Although eccNET qualitatively captures the critical observations in the psychophysics experiments, the model does not always yield accurate estimates of the absolute RTs. Several factors might contribute towards the discrepancy between the model and humans. First and foremost, eccNET lacks multiple critical components of human visual search abilities, as also suggested by [27]. These include finite working memory, object recognition, and contextual reasoning, among others. Furthermore, the VGG16 backbone of eccNET constitutes only a first-order approximation to the intricacies of ventral visual cortex. Second, to convert fixations from eccNET to key press reaction time, we assumed that the relationship between number of fixations and RTs is independent of the experimental conditions. This assumption probably constitutes an oversimplification. While the approximate frequency of saccades tends to be similar across tasks, there can still be differences in the saccade frequency and fixation duration depending on the nature of the stimuli, on the difficulty of the task, on some of the implementation aspects such as monitor size and contrast, and even on the subjects themselves [52]. Third, the human psychophysics tasks involved both target present and target absent trials. Deciding whether an image contains a target or not (human psychophysics experiments) is not identical to generating a sequence of saccades until the target is fixated upon (model). It is likely that humans located the target when they pressed a key to indicate target presence, but this was not measured in the experiments and it is conceivable that a key was pressed while the subject was still fixating on a distractor. Fourth, humans tend to make “return fixations”, whereby they fixate on the target, move the eyes away and come back to the target [52] while eccNET would stop at the first time of fixating on the target. Fifth, it is worth nothing that it is possible to obtain tighter quantitative fits to the RTs by incorporating a bottom-up saliency contribution to the attention map and fitting the parameters which corresponds to the relative contribution of top-down and bottom-up attention maps (see Appendix H and Figures S20–21 for more details).
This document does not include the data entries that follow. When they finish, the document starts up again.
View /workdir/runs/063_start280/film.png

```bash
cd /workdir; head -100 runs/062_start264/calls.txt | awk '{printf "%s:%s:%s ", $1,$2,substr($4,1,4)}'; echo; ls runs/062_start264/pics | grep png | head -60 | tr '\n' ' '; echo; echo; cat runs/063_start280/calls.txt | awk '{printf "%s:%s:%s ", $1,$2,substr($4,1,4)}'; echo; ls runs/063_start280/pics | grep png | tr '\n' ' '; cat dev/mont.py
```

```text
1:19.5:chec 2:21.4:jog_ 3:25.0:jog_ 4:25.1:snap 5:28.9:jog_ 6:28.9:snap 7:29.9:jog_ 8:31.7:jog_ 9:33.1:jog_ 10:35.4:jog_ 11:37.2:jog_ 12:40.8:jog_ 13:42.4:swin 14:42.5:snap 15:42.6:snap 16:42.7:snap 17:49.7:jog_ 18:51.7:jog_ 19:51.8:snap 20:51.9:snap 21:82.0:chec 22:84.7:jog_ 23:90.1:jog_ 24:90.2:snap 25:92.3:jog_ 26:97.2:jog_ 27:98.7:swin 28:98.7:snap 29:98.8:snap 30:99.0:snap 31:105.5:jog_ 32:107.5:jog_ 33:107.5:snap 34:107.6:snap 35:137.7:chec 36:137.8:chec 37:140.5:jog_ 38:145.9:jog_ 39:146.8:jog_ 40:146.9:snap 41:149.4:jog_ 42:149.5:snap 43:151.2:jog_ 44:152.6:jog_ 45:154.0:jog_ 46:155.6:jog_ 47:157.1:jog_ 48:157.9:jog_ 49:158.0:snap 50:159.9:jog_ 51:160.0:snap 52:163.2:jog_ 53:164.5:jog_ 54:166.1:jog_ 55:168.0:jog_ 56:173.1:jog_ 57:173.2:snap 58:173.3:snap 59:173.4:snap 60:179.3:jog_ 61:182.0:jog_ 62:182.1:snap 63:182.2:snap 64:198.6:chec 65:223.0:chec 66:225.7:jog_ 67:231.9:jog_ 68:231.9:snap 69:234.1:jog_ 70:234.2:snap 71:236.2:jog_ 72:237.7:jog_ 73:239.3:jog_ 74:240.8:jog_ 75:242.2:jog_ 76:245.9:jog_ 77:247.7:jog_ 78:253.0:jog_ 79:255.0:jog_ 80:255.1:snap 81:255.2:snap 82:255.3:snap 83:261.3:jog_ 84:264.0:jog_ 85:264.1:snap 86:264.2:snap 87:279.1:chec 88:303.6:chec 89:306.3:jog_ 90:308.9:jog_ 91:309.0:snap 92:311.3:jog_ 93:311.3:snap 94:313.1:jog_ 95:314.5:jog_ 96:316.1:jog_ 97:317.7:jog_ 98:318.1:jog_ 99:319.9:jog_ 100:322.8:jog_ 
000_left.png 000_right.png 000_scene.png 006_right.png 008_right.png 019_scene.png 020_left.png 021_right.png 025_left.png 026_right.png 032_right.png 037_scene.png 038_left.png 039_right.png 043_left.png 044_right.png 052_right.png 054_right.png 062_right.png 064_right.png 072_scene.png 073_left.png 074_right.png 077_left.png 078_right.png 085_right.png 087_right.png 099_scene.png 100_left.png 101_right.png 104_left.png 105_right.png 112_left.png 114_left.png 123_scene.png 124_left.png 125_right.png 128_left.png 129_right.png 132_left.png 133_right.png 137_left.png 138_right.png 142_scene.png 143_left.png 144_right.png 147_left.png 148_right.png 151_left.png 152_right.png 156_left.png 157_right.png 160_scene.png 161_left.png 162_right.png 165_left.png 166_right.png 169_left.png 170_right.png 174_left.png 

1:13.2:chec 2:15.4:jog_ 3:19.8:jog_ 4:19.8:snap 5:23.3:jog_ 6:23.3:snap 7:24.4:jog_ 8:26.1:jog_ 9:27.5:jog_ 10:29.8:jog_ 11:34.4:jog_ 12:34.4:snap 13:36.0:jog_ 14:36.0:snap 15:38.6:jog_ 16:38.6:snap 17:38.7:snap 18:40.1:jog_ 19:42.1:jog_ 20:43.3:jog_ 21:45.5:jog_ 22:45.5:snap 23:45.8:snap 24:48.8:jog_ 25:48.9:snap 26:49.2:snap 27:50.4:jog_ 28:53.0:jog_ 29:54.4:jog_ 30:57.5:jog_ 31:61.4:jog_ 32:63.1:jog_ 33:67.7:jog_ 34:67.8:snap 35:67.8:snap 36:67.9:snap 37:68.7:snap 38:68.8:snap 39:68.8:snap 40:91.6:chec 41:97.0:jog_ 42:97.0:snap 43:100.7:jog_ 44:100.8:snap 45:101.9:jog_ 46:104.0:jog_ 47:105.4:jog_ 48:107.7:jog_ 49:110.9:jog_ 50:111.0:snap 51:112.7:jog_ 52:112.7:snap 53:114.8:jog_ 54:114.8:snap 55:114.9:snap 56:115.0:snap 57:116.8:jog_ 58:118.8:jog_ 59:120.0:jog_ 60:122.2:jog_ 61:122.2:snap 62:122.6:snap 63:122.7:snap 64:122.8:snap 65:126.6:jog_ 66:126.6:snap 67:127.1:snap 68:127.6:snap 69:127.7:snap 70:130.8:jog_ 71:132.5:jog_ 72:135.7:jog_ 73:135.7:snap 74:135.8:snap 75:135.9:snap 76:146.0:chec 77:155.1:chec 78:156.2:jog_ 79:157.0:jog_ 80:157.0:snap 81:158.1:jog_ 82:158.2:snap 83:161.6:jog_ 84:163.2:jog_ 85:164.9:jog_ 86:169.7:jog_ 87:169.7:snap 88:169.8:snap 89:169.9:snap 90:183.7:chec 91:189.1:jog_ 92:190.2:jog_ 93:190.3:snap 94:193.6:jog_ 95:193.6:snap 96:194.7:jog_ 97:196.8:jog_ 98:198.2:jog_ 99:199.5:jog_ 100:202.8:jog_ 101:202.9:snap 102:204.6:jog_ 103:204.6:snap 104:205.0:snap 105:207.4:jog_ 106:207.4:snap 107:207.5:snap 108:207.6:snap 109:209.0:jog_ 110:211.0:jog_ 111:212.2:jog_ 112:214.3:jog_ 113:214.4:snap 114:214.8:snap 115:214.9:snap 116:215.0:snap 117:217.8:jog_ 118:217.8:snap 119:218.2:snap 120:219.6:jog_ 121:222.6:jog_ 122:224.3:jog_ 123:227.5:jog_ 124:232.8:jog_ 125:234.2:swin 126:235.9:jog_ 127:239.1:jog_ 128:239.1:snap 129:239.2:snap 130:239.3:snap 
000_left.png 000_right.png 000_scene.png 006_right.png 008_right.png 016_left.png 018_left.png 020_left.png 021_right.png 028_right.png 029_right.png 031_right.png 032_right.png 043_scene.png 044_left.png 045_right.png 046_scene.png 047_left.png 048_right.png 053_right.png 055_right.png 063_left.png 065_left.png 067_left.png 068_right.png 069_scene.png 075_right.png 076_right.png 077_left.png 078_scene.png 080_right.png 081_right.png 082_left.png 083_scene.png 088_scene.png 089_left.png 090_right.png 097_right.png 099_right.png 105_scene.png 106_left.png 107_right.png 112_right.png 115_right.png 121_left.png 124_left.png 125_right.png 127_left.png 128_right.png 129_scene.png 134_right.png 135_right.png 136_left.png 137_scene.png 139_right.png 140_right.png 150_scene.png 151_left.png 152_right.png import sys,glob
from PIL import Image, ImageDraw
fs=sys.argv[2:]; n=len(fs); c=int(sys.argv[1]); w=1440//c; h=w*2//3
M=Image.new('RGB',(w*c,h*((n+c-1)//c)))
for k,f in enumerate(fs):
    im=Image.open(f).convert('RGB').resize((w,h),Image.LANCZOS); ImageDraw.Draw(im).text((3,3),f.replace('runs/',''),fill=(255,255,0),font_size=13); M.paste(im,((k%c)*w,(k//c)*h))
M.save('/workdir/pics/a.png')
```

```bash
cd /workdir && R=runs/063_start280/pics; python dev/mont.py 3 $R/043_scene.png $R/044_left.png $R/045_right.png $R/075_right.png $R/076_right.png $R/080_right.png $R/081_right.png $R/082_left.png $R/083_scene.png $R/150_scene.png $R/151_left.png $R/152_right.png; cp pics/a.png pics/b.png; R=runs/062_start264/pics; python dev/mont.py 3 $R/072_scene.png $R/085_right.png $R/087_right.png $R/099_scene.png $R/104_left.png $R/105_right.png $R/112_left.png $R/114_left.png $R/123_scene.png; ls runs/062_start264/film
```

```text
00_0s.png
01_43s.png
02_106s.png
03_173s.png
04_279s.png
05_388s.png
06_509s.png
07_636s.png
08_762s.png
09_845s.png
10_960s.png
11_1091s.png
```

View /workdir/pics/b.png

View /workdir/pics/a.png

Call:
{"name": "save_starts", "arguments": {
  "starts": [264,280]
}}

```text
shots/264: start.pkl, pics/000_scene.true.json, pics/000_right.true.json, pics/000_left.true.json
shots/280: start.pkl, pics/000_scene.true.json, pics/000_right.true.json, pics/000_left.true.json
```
We introduce a biologically plausible visual search model that can qualitatively approximate the asymmetry of human visual search behaviors. The success of the model encourages further investigation of improved computational models of visual search, emphasizes the importance of directly comparing models with biological architectures and behavioral outputs, and demonstrates that complex human biases can be derived from model’s architecture and the statistics of training images.